There are many ways society influences the work of scientists. The direct one is economic. We collectively choose which research to fund, and individually we choose which products to pay for from that research.
Prestige is indirect, but very effective. Most scientists care about their legacy. When we look back at the nuclear age, for example, when we choose to make a film about Oppenheimer among the scientists of that era, we ask today’s scientists what we value. It sends a signal about what is going on. By selecting the Nobel Prize recipient from among those currently working on AI, the Nobel Prize Committee sets up strong incentives for current and future AI researchers.

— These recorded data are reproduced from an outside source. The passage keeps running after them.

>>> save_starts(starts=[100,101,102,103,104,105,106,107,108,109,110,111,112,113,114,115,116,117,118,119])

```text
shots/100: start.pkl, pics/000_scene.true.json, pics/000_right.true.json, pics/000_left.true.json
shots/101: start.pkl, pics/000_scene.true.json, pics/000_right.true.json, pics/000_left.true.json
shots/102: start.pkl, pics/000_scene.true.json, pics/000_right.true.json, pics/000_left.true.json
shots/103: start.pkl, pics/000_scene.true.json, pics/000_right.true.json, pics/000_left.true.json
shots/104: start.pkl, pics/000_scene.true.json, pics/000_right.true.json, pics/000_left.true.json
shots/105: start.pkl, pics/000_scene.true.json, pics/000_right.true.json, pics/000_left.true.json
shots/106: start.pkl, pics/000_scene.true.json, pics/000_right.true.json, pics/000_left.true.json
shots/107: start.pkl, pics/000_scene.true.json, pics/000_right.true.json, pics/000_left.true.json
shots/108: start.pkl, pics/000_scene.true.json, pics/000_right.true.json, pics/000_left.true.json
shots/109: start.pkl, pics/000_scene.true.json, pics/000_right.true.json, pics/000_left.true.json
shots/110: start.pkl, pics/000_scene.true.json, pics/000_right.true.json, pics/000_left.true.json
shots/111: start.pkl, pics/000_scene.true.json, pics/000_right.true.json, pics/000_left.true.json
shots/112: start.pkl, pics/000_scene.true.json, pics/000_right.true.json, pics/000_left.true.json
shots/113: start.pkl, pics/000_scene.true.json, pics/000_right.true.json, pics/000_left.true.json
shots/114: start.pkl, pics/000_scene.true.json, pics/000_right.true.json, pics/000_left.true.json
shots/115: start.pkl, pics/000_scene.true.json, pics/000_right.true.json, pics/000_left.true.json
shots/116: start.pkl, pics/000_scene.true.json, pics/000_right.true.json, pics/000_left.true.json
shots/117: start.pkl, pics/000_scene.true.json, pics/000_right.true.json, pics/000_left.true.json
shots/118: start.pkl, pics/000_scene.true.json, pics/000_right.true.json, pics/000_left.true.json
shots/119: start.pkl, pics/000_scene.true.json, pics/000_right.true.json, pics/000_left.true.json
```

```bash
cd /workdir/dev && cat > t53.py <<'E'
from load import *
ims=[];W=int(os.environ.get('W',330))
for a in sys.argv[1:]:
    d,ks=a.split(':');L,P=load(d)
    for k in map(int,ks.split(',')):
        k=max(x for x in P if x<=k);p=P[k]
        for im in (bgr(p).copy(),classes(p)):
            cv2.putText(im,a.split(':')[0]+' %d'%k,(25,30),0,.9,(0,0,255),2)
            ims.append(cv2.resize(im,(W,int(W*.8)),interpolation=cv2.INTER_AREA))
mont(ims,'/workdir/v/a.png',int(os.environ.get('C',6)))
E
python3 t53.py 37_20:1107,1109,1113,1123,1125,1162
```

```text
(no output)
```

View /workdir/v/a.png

Although it is too late to change the events of the 20th century, we can hope for better results with AI. We can start by looking to the field of machine learning, which focuses on rapid development of capabilities. Instead, like Newton-Rex and Whittaker, they insist on engaging with and evaluating the context of their work, as well as responding to changing circumstances. Paying attention to what scientists like them have to say offers the greatest hope for the positive development of science now and in the future.

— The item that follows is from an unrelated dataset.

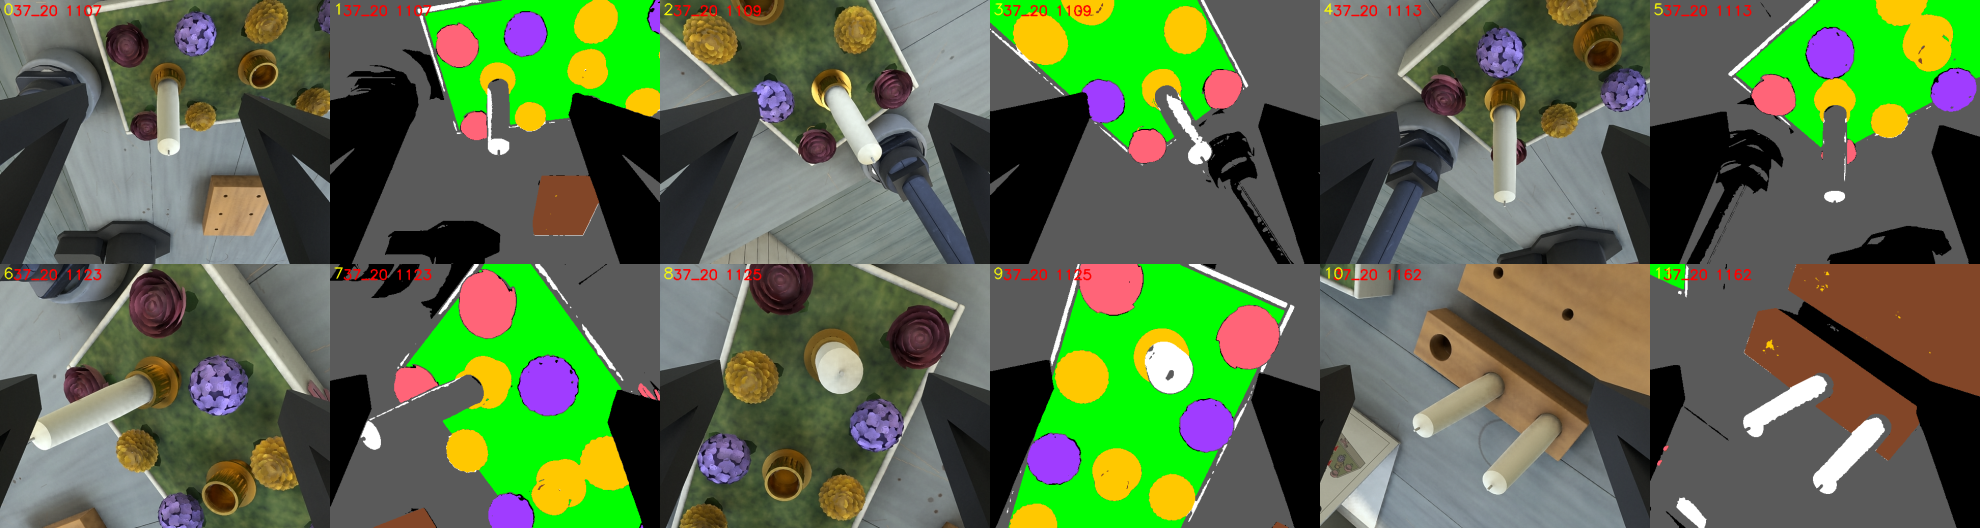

As a society, we can choose who to elevate, emulate, and maintain as role models for the next generation. As the nuclear age teaches us, now is the time to consider how any application of scientific discoveries can be applied to who among today’s scientists is, rather than to the values of the world in which we currently live. Now is the time to carefully assess whether we reflect the values of the world in which we want to live.
This is an opinion and analysis article and the views expressed by the author are not necessarily those of the author. scientific american.